Y mientras seguía la enumeración, yo, ladeé ligeramente la cabeza, porque en el centro de la mesa, la compotera, colmada de frutas y de flores me ocultaba a «Eduardo» sentado frente a mí y me urgía muchísimo contemplar a mi sabor aquel busto de Otelo. Pero, desgraciadamente, allende la compotera, Otelo, no parecía estar en carácter, circunstancia que le quitó colorido a la enumeración. En aquel momento psicológico se hallaba tranquilamente con el tenedor en la mano derecha, un pedacito de pan en la mano izquierda, y los ojos clavados en su plato muy ocupado en quitarle las espinas a su porción de pescado. Y como terminase al punto tan delicada empresa se llevó a la boca el tenedor cargado de blanquísima pulpa, la saboreó, la tragó, esperó pacientemente a que María Antonia rematase su discurso y dijo entonces con un hilillo sutil de mayonesa prisionero entre dos hilos de su bigote:
—¡Pues yo encuentro que el pescado está fresquísimo! Me parece exquisito, muy bien preparado y no comprendo por qué en Caracas no hemos de comerlo así. María Antonia: es indudable que la cocinera nos roba, convéncete. Por el afán de robar, compra siempre el pescado peor; ¡el que nadie quiere! Pues ahora al pasar por La Guaira voy a hablar con el encargado del depósito, y si me dejan el pescado a precio de costo en Caracas lo voy a encargar fijo para tres días en la semana. Si te parece, la cocinera misma puede pasar a buscarlo cuando vuelve del mercado empleando la misma correspondencia de tranvía que toma siempre para llegar hasta casa.

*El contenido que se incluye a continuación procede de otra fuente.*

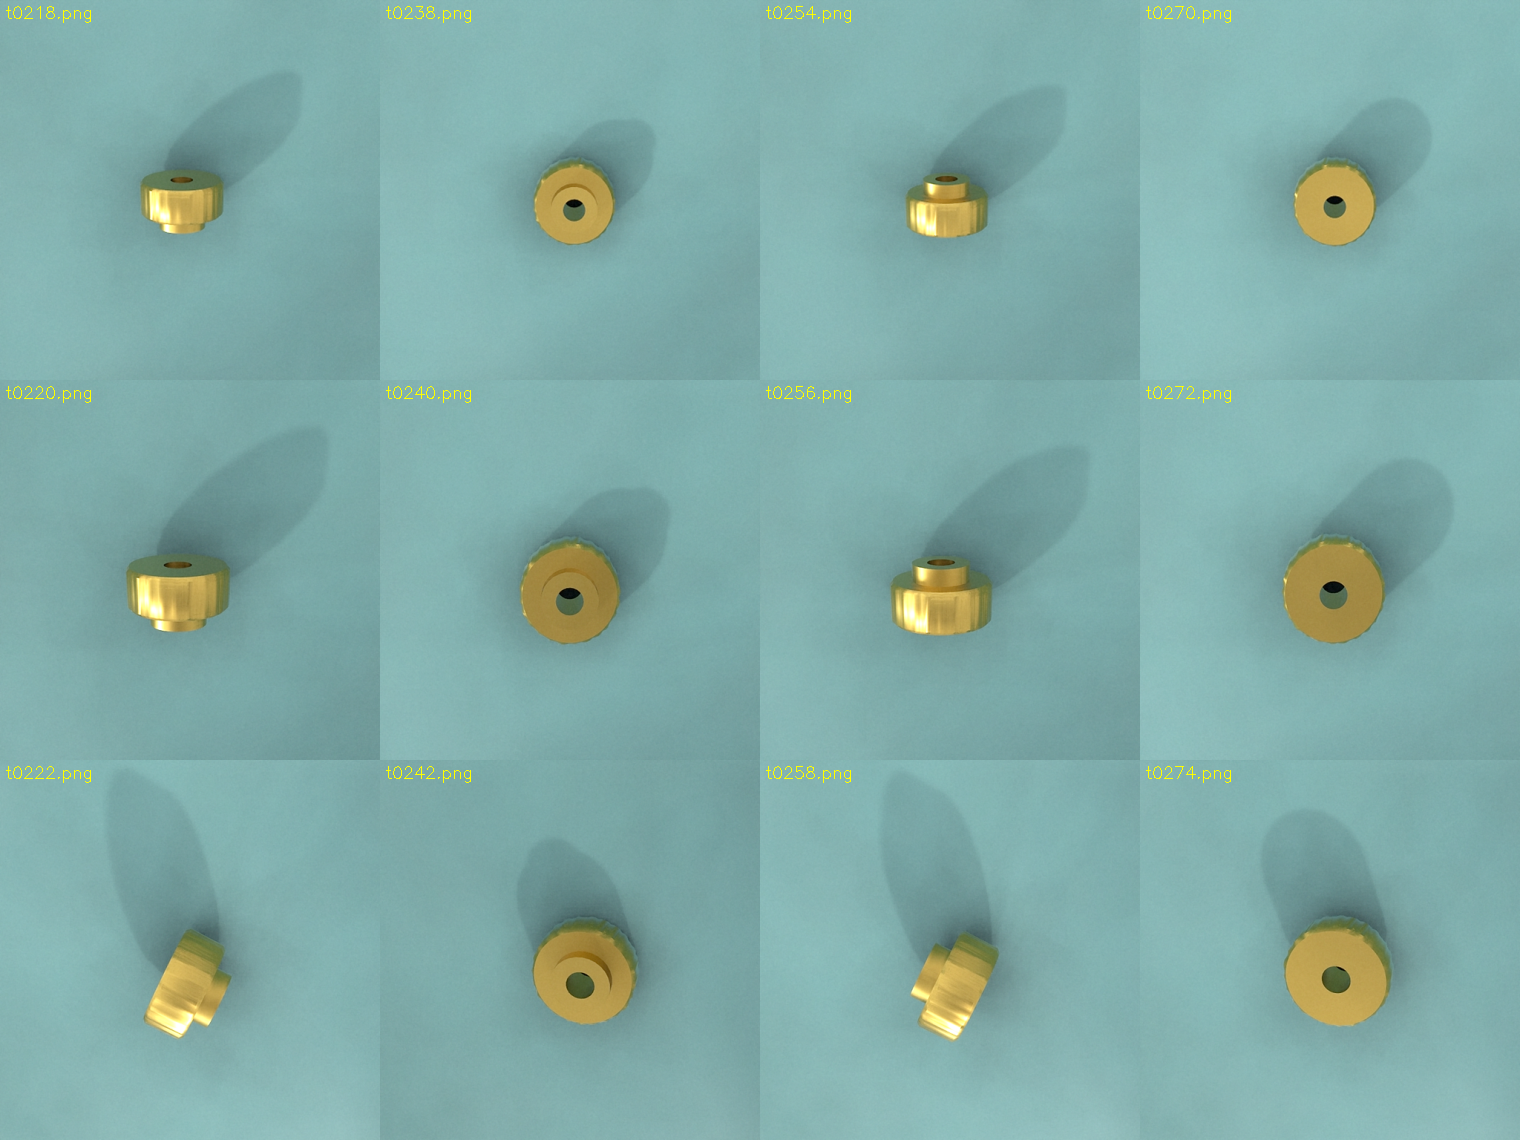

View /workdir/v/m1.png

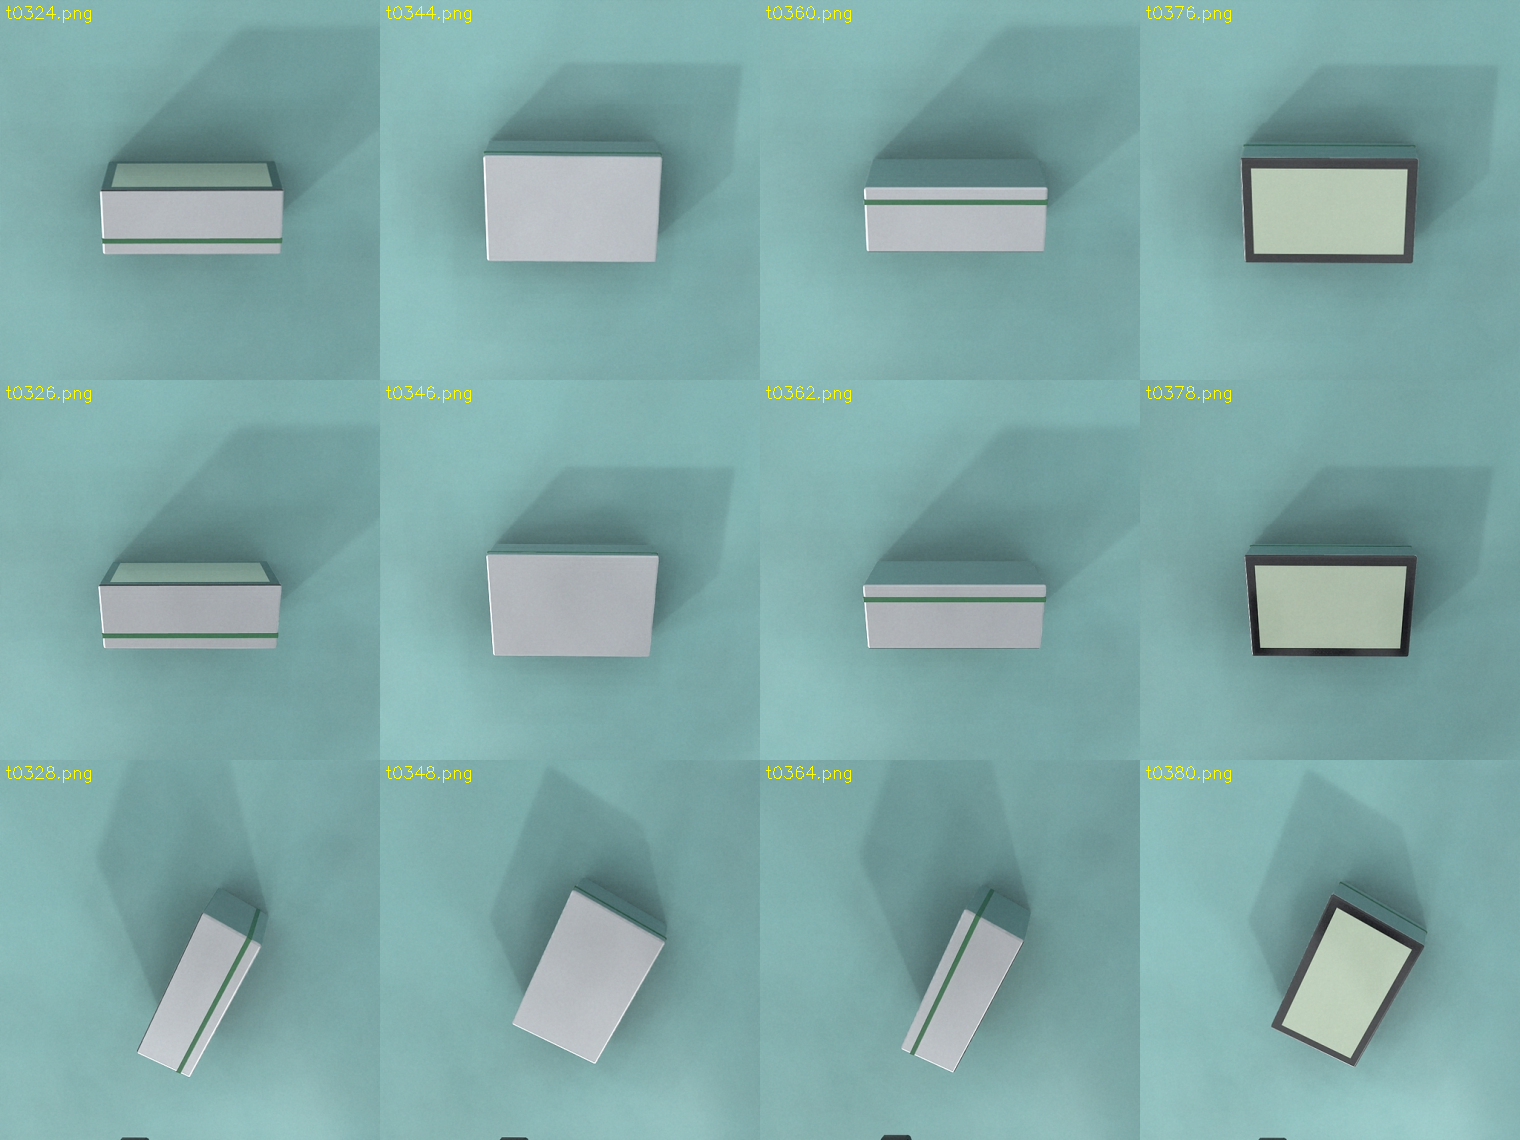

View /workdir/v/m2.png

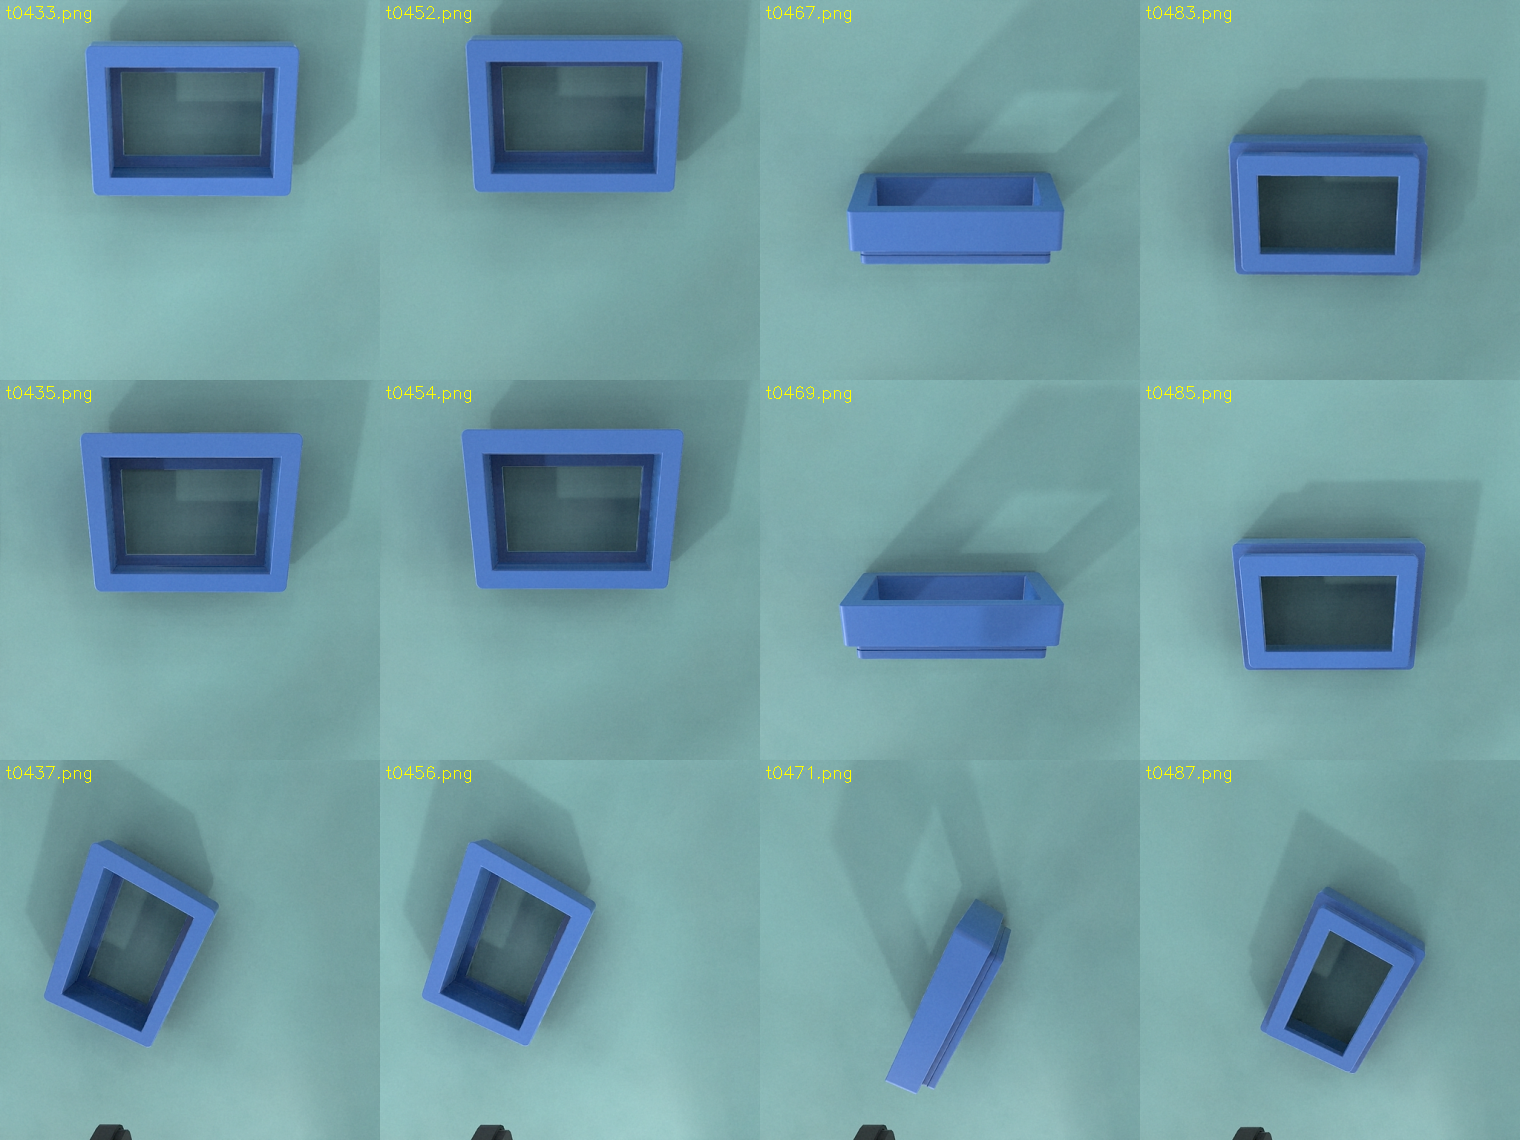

María Antonia, cuyo plano mental se hallaba ahora muy distante del pescado, la cocinera, y el tranvía, contestó indignada:
—¡Julia la martiniqueña no nos roba en absoluto! ¡Me consta que es honradísima! ¡Y encuentro muy malo este pescado! La mayonesa está hecha con un aceite infernal. ¡Qué diferencia con el que tomamos en casa!
—Pues a mí, lo mismo que a Papá, me parece muy bueno el pescado, —dijo mi prima con cierta melancolía— pero no me lo como porque vi al trasluz mi tenedor y deja mucho que desear… y es inútil que pida otro… los cubiertos de los hoteles: ¡siempre están sucios!… Y es que no los lavan sino que los limpian con un paño ¡lo vi ahora al pasar!…
—Oye un consejo, hija mía —dijo tío Pancho muy condolido—; nunca veas los cubiertos ni nada a trasluz. En la comida lo mismo que en todo lo demás el afán investigador no nos conduce sino a descubrimientos desagradables. Las personas más felices serán siempre aquellas que hayan descubierto menos cosas durante su vida. Te hablo por experiencia. Mira, desde que yo he perdido la vista lo suficientemente para confundir una mosca con un grano de pimienta, tengo mejor humor y muchísima mejor digestión.
—¡Ay! ¡Confundir una mosca con un grano de pimienta! ¡Comerse una mosca! ¡Qué horror! ¡Qué horror! —dijeron a la vez casi todos mis primos.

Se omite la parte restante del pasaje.